GroKo-Debatte um Armut und Hartz IV: Das denken die Deutschen

Die Große Koalition bleibt laut aktuellen Umfragewerten umstritten. (Bild: AP Photo)

Nach monatelangen Verhandlungen hat die Große Koalition vor einigen Tagen mit der Arbeit begonnen. Einem großen Thema, dem sich die Bundesregierung nun widmen will, ist die Armut im Land.

Das monatliche Existenzminimum liegt hierzulande pro Person aktuell bei 416 Euro. So ist es laut Hartz-IV-Regelsatz sichergestellt. Zur Debatte steht nun, ob dieser Betrag künftig erhöht werden soll. Hierzu äußerte sich unter anderem Gesundheitsminister Jens Spahn und eckte damit gewaltig an. Mit Hartz IV habe „jeder das, was er zum Leben braucht“, sagte der CDU-Politiker. „Hartz IV bedeutet nicht Armut, sondern ist die Antwort unserer Solidargemeinschaft auf Armut.“

Laut ZDF-Politbarometer halten 37 Prozent der Befragten diese Aussage für richtig, 55 Prozent sind hingegen der Meinung, dass der Betrag nicht ausreicht. Und damit stehen sie nicht alleine da – Kritik gab es dafür auch vonseiten der SPD.

SPD-Vize Ralf Stegner sagte zur „Frankfurter Rundschau“: „Die Unterschiede zwischen Arm und Reich haben so ein Ausmaß, dass man solche Äußerungen nicht machen kann.“ Dem Standpunkt stimmt auch eine Mehrheit der Befragten zu. 82 Prozent glauben, dass die Unterschiede zwischen Arm und Reich in den letzten Jahren größer geworden sind. 70 Prozent finden, dass Armut in Deutschland ein sehr großes oder großes Problem ist.

Diesem und anderen Themen wird sich die Große Koalition künftig widmen. Letztere bleibt übrigens umstritten. 45 Prozent aller Befragten finden die GroKo gut. Während sie 15 Prozent egal ist, sind 38 Prozent unzufrieden damit, dass für die neue Regierung erneut CDU, CSU und SPD koaliert haben.
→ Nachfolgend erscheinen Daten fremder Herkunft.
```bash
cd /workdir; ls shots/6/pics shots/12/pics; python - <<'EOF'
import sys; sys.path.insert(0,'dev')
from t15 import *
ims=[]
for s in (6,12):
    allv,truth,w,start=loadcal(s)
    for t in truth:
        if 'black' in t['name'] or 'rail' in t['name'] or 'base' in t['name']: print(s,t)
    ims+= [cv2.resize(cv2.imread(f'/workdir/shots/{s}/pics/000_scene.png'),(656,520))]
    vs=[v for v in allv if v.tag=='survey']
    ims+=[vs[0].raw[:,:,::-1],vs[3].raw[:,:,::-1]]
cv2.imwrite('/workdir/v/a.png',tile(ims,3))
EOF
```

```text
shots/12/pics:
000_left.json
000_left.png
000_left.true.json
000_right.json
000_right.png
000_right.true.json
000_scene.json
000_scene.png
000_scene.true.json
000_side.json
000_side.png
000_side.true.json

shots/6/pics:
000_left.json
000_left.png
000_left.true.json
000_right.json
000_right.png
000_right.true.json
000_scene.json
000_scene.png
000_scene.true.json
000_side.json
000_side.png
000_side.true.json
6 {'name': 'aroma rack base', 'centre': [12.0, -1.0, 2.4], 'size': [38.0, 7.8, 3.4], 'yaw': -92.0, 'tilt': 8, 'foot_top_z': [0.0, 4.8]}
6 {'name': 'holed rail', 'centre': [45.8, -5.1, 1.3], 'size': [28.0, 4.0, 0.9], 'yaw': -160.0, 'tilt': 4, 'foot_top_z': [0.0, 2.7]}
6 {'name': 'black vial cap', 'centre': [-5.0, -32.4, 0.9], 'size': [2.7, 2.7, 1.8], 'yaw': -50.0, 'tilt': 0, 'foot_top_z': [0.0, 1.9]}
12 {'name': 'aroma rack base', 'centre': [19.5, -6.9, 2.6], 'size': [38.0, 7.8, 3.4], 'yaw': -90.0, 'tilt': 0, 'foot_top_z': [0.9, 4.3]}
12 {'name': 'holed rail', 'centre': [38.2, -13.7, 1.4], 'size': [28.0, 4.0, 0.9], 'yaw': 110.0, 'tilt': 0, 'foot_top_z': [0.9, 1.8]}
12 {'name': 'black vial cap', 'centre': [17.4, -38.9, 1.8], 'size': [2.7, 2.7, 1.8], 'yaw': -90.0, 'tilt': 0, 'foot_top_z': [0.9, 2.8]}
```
Auch was die Lösungskompetenz der Bundesregierung angeht, sind sich die Befragten uneinig. 48 Prozent bezweifeln, dass sie einen wichtigen Beitrag leisten kann, ebenso viele glauben wiederum nicht daran. Wie erfolgreich die GroKo wirklich sein wird, wird sich spätestens zum Ende der Legislaturperiode 2021 zeigen – übrigens glaubt mit 70 Prozent eine deutliche Mehrheit der Befragten daran, dass die Große Koalition bis dahin bestehen bleibt.